Based on the predicted policy implications of COP26, the IPR and the International Energy Agency (IEA) predict the following global decarbonisation pathways. 

Energy and industry-related CO2 emissions

In short: the pink line is more ambitious than we currently have policies for, but realistic if we are to stay below 2°C.

Source: PRI COP26 Investor Event with IPR: Live from GlasgowSource: PRI COP26 Investor Event with IPR: Live from Glasgow

  • IEA STEPS - Stated Policies Scenario (if countries adhere to policies currently firmly in place) - 2.7°C warming

  • IEA APC - Announced Pledges Case (if countries meet their Net Zero targets on time and in full) - 2.1°C warming

  • IEA SDS - Sustainable Development Scenario (what is needed to stay well below 2°C) - <2°C warming 

  • IPR FPS 2021 - Forecast Policy Scenario (what IPR forecast as likely if ambitious policies are implemented)  - <2°C warming 

Energy-related CO2 emissions

In short: the pink line is a whole lot more ambitious than what we already have, will require new and stringent NDCs from countries in the next few years, but is required for a 1.5°C scenario.
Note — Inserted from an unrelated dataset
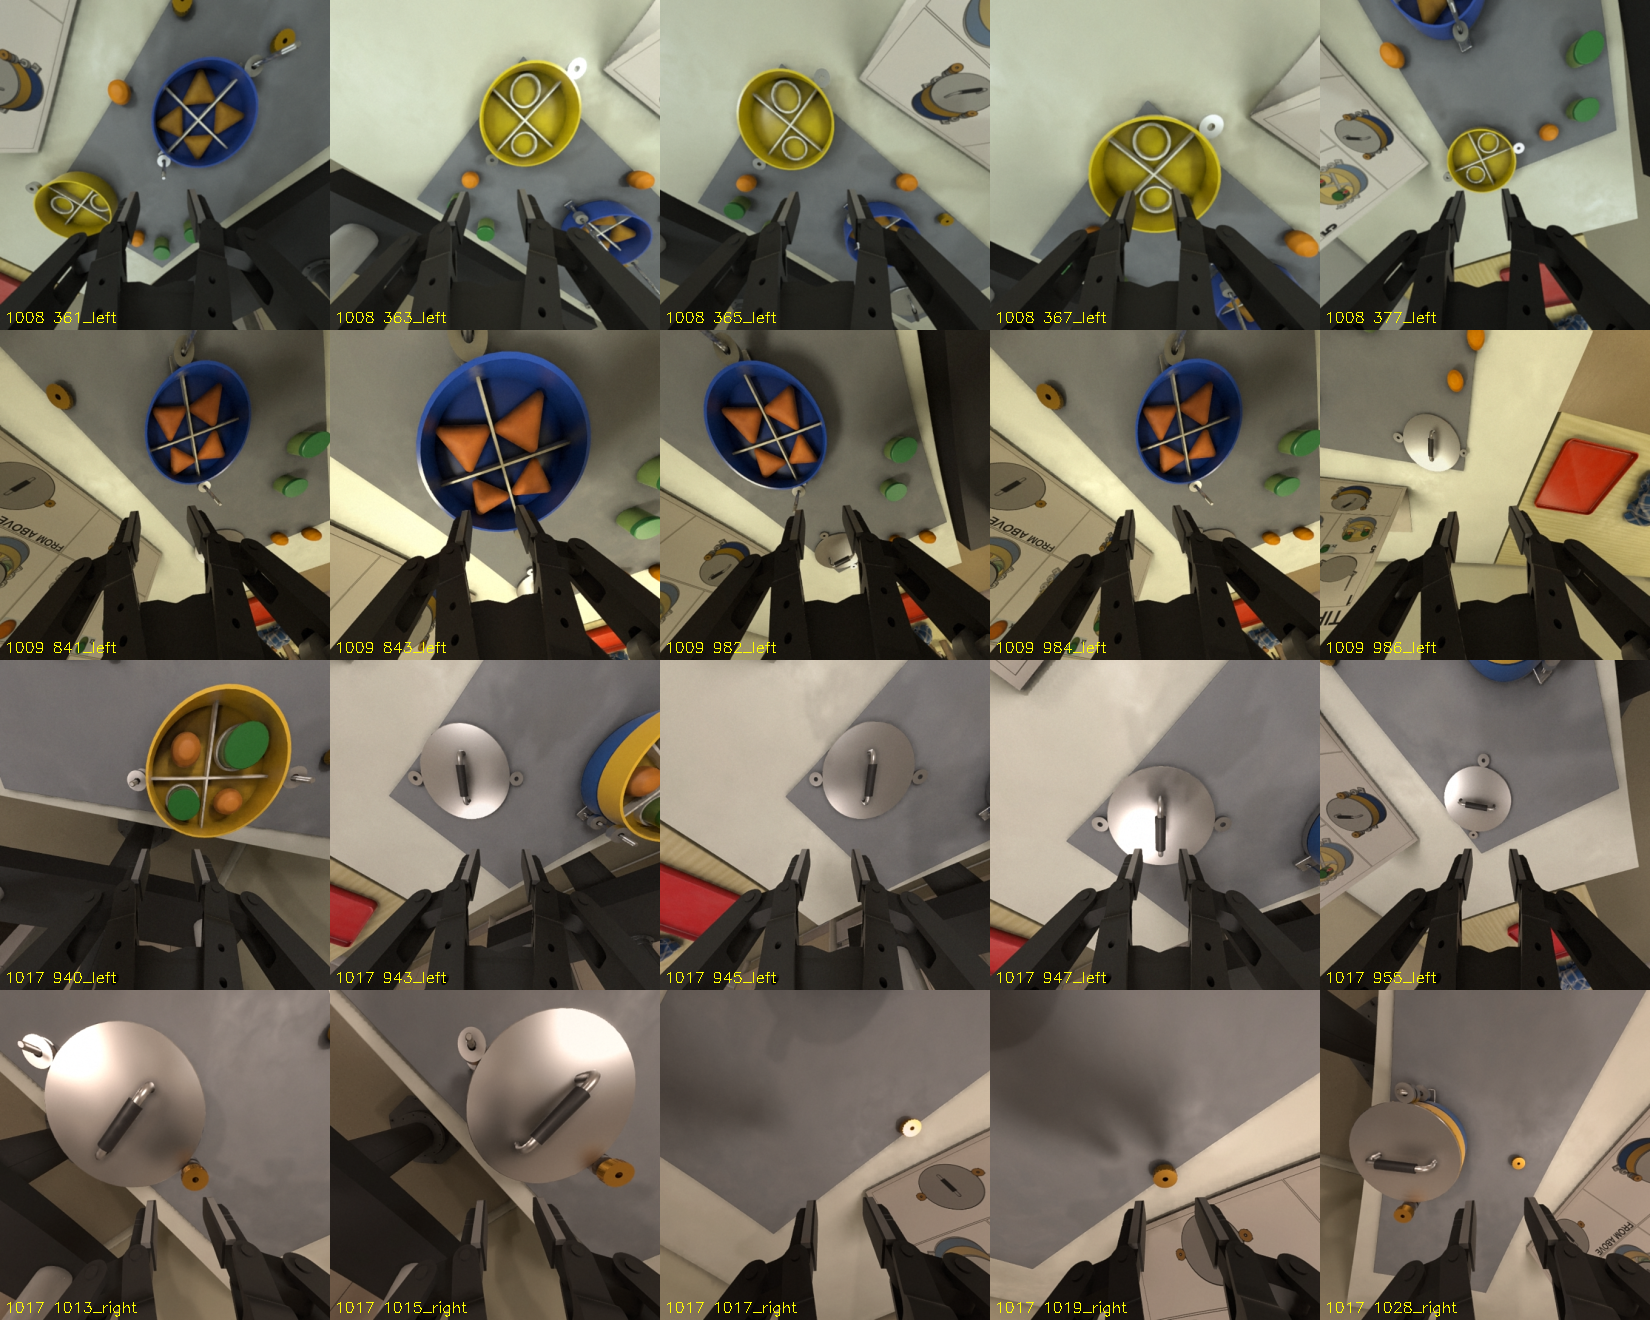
Source: PRI COP26 Investor Event with IPR: Live from GlasgowSource: PRI COP26 Investor Event with IPR: Live from Glasgow
  • IEA NZE - Net Zero Emissions (what is needed to stay below 1.5°C of warming) - <1.5°C warming

  • IPR 1.5°C RPS - Required Policy Scenario (what IPR forecast as likely if policies are implemented to keep below 1.5°C

2050 is far away, but decarbonisation is near

What investors should expect is emissions likely to continue rising over the very short term. However, if one was to be optimistic, or even in keeping with predictions for a 1.8 - 2.4°C of warming pathway, we may begin to see countries’ pledges take effect in the next two to five years, meaning companies across all industries will have to decarbonise in line with the projected pathway or face becoming the first climate victims of the corporate world. This means that even bonds and loans issued in 2021 may be affected by expected policy before maturity. Additionally, more stringent ‘comply or explain’ reporting requirements will hit a variety of financial institutions and public companies, while carbon trading is set to boom as Net Zero strategies start to take shape. 

How does HY stack up?

Notoriously lagging behind companies financed by IG investors or with listed equities, private HY issuers will have to pull their socks up over the next few decades as decarbonisation (and other climate related policy) accelerates. The below graphs give an indication of how many HY issuers are exposed to, and are engaging with, the key themes of COP26: ‘Net Zero’ transition, deforestation, methane, electric vehicles, and coal power. 

As can be seen from the graphs, mentions of Net Zero, electric vehicles and deforestation have seen a sharp rise in recent years, indicating increased engagement on those factors in line with policy changes and public awareness. Mentions of methane have seen a steady climb with a sharp rise in the last two years, which aligns with an increased awareness around methane and expected policy changes (which have been realised at COP26). The number of documents referencing coal has seen a more steady climb, which is indicative of the long term awareness around coal; targeted early on as the worst emitting energy type. References to coal are expected to rise over the next few years as companies respond to the accelerated policy changes laid out at COP26.